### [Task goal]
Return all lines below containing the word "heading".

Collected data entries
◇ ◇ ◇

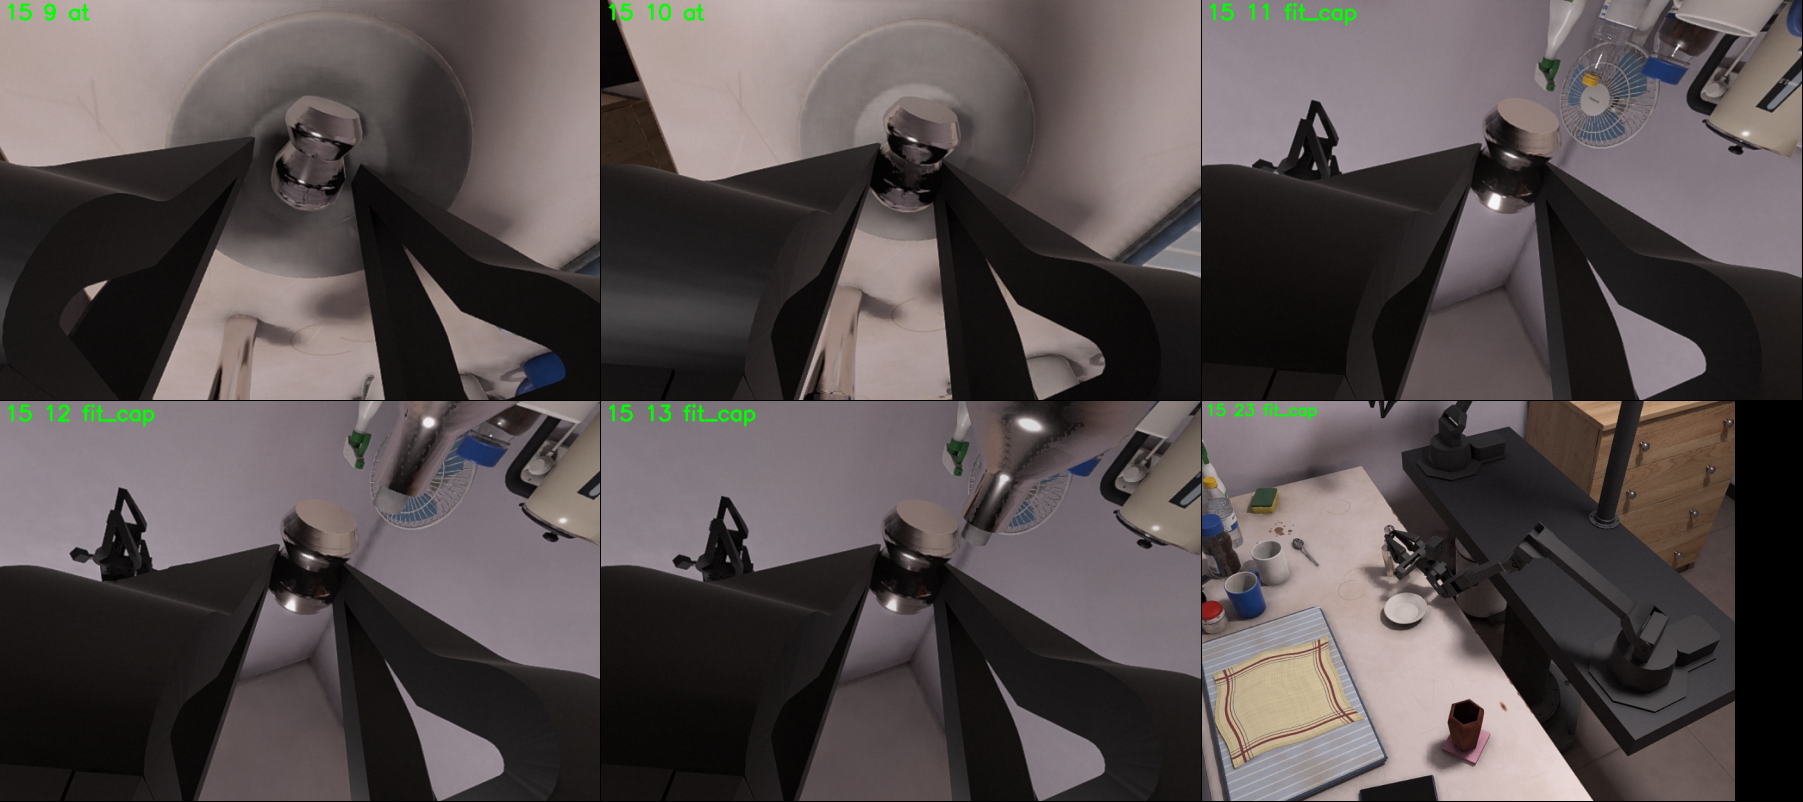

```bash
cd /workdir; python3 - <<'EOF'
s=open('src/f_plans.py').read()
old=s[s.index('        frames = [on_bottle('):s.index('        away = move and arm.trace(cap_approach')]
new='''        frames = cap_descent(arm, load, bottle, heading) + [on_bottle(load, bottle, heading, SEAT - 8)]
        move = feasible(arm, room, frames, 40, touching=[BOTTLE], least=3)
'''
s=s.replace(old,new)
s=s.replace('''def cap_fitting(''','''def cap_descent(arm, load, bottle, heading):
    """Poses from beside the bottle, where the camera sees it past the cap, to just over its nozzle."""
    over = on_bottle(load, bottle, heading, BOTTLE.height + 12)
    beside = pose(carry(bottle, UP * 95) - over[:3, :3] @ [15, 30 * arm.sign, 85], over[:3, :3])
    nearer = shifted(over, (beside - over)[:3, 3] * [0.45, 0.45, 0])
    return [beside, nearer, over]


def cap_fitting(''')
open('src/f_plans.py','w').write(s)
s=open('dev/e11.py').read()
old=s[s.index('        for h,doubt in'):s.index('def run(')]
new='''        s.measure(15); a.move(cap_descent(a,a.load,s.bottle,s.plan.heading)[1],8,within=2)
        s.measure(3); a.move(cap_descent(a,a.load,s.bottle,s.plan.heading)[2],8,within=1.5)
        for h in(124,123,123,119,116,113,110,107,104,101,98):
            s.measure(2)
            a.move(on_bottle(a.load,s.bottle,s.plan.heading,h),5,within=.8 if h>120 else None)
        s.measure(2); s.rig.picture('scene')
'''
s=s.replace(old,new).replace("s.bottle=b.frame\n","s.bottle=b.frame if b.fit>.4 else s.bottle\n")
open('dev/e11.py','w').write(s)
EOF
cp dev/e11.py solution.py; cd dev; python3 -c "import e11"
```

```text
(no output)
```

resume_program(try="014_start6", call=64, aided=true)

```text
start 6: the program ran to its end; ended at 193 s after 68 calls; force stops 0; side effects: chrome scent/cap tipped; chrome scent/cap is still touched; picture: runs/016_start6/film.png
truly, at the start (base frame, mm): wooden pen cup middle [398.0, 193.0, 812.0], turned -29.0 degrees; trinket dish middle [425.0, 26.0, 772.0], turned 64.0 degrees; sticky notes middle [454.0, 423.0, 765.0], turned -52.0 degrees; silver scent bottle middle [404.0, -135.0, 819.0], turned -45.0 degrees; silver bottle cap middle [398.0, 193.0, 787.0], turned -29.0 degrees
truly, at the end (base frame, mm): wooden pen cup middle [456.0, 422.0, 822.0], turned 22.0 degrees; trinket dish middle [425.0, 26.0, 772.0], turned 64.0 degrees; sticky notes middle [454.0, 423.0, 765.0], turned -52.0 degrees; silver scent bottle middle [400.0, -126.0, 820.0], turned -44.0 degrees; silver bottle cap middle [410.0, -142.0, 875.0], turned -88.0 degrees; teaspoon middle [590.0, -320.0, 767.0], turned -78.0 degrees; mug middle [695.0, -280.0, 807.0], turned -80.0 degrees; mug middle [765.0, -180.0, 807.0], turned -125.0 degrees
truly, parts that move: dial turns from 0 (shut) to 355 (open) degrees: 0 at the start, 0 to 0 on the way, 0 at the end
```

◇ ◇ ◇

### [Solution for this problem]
new='''        frames = cap_descent(arm, load, bottle, heading) + [on_bottle(load, bottle, heading, SEAT - 8)]
s=s.replace('''def cap_fitting(''','''def cap_descent(arm, load, bottle, heading):
    over = on_bottle(load, bottle, heading, BOTTLE.height + 12)
new='''        s.measure(15); a.move(cap_descent(a,a.load,s.bottle,s.plan.heading)[1],8,within=2)
        s.measure(3); a.move(cap_descent(a,a.load,s.bottle,s.plan.heading)[2],8,within=1.5)
            a.move(on_bottle(a.load,s.bottle,s.plan.heading,h),5,within=.8 if h>120 else None)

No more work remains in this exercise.